The Kingdom Death: Monster boardgame burst onto the gaming scene in 2013.  The second Kickstarter, which took in $12 million, finally ended the availability problem.  One of my friends was able to get a copy last month and we have given it a pretty good look.

It is a heavy, and it’s all the rage, but there is also a curious backlash against it.  The gaming elite sometimes push against it, but mostly ignore it, so it’s not included in the mainstream discussion.

However those who do play it are quite passionate.  There is a good bit of content if you choose to find it, although by the games very nature you may not want to do that as a key part of the game is surprise and figuring out how to overcome the challenges.

We’ve played 3 or 4 times and I get the appeal of the game, even if we are poor players.

It’s a survival crafting game.    Here is the official description:  ‘Cooperative board game set in a nightmare-horror world. Fight for your life, scavenge, craft, and band together to survive. ‘

You start out with nothing; and have to fight always more difficult creatures using materials gathered from the previous kills to craft ever better items.
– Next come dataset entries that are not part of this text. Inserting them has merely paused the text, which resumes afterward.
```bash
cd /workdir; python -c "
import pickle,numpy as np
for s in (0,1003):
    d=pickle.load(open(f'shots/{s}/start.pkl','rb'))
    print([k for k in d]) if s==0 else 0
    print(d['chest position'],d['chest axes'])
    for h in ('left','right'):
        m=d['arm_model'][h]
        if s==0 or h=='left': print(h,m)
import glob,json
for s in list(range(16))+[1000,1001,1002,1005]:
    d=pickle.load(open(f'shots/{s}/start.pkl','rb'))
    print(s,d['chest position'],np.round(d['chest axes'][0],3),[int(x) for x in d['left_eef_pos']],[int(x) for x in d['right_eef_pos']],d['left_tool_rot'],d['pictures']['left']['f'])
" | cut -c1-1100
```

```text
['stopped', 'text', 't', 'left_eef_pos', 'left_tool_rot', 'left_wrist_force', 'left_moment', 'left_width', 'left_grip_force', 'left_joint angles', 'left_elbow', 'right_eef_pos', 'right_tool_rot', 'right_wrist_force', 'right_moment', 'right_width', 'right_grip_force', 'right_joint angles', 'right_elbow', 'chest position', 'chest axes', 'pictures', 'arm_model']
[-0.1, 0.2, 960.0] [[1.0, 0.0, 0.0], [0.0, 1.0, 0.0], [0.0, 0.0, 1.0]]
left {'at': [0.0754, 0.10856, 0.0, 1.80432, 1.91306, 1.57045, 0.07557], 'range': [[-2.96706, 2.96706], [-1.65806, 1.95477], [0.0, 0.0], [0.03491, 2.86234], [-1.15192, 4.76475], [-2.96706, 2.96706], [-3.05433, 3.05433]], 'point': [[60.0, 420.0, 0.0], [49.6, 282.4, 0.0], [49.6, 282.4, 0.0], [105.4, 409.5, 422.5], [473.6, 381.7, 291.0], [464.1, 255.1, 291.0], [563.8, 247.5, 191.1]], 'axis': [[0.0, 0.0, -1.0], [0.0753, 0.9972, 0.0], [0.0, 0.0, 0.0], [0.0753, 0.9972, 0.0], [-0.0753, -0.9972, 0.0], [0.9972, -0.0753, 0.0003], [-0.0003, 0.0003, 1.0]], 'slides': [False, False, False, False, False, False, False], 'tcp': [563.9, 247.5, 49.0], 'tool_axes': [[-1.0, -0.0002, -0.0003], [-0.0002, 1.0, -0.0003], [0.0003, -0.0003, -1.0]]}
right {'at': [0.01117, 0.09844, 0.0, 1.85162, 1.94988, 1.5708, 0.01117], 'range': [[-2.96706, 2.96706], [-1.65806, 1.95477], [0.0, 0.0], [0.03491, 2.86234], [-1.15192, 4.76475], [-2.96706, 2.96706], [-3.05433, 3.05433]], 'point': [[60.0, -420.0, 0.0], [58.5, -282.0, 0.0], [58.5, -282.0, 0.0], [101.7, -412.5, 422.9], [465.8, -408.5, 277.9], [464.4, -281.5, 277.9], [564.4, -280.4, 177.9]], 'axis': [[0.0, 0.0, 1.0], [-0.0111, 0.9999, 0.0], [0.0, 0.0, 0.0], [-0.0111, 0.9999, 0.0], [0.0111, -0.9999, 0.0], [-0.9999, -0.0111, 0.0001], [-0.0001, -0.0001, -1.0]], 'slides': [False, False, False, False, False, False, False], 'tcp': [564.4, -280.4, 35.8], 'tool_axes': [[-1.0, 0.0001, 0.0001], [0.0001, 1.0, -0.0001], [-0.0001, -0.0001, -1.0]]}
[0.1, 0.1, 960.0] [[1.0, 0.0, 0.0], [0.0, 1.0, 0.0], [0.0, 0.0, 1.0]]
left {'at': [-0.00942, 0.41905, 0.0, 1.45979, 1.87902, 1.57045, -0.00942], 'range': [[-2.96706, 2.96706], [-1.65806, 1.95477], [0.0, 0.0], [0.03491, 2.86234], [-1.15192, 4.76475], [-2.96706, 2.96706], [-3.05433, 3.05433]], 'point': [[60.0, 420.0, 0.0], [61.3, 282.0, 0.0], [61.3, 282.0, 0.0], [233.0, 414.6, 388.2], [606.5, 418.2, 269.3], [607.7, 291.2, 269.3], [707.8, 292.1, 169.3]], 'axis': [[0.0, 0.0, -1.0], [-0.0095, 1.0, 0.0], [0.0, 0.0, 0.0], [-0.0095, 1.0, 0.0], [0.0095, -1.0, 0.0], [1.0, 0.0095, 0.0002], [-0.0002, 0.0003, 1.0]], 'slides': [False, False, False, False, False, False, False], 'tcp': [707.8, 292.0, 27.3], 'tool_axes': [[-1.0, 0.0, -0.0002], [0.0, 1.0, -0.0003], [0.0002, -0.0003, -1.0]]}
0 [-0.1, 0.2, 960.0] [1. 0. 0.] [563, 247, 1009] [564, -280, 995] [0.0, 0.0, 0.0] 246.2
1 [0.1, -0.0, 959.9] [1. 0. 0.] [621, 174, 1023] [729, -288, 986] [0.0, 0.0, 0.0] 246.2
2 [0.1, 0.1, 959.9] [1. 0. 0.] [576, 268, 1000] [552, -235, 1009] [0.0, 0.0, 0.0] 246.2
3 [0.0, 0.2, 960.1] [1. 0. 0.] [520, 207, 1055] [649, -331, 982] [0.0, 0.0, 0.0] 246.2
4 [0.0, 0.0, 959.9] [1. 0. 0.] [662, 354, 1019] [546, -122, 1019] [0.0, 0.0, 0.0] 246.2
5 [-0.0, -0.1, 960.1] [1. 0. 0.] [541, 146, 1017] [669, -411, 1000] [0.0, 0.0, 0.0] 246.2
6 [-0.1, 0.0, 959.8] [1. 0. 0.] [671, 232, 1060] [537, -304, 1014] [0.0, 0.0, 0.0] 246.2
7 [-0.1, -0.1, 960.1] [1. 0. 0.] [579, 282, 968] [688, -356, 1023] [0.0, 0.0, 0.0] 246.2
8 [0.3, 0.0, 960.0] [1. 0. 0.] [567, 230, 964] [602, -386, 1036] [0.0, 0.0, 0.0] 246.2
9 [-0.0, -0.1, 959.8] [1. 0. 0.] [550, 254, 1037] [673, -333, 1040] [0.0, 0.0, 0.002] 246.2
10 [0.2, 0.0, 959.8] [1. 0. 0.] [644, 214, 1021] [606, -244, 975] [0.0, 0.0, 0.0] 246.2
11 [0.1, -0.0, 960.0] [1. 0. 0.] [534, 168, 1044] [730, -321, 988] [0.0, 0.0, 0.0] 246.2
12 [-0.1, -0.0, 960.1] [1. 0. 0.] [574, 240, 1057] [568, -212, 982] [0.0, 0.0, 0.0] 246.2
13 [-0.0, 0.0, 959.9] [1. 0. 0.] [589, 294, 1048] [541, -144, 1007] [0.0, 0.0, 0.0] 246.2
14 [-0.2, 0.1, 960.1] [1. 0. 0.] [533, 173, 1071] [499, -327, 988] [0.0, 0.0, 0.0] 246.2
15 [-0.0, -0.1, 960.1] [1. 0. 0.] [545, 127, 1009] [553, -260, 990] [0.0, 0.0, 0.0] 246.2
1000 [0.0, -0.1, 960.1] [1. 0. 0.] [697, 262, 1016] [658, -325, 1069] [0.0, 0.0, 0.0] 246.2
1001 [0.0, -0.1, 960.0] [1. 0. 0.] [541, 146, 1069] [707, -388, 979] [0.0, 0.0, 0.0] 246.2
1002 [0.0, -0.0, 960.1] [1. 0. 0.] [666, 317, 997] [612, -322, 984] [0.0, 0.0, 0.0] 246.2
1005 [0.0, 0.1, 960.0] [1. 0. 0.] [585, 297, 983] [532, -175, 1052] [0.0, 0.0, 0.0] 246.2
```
I think part of the push against it is the raw horrible nature of the game and it’s graphic presentation.  I suppose some would even find it offensive.

I just really enjoy it.  Our settlement is almost wiped out, however, and we can’t seem to figure out how to succeed.  We’ve lost over half of our population, and it’s only year 4.

If I were to have a complaint, it would be that the game is slightly too luck driven.  Even the most brilliant strategy can fail with a bad draw or roll.  A series of bad draws and rolls can lead to an eventual, inevitable wipe.   It’s not fair at all, and is realistic in that way, I suppose.  Perhaps later luck plays less of a role, but for us, bad luck has been devastating.

The best part of the game is the AI system.  The actions of the creatures are determined by a sort of programming deck that is created, and it’s pretty varied and interesting.  So the more you play, the more you can predict what the creature might do, and then you can out think it, which is actually like life, where experience counts so much.

Overall I find the game to be a refreshing change, although I am thinking frustration will lead us to move on before too long.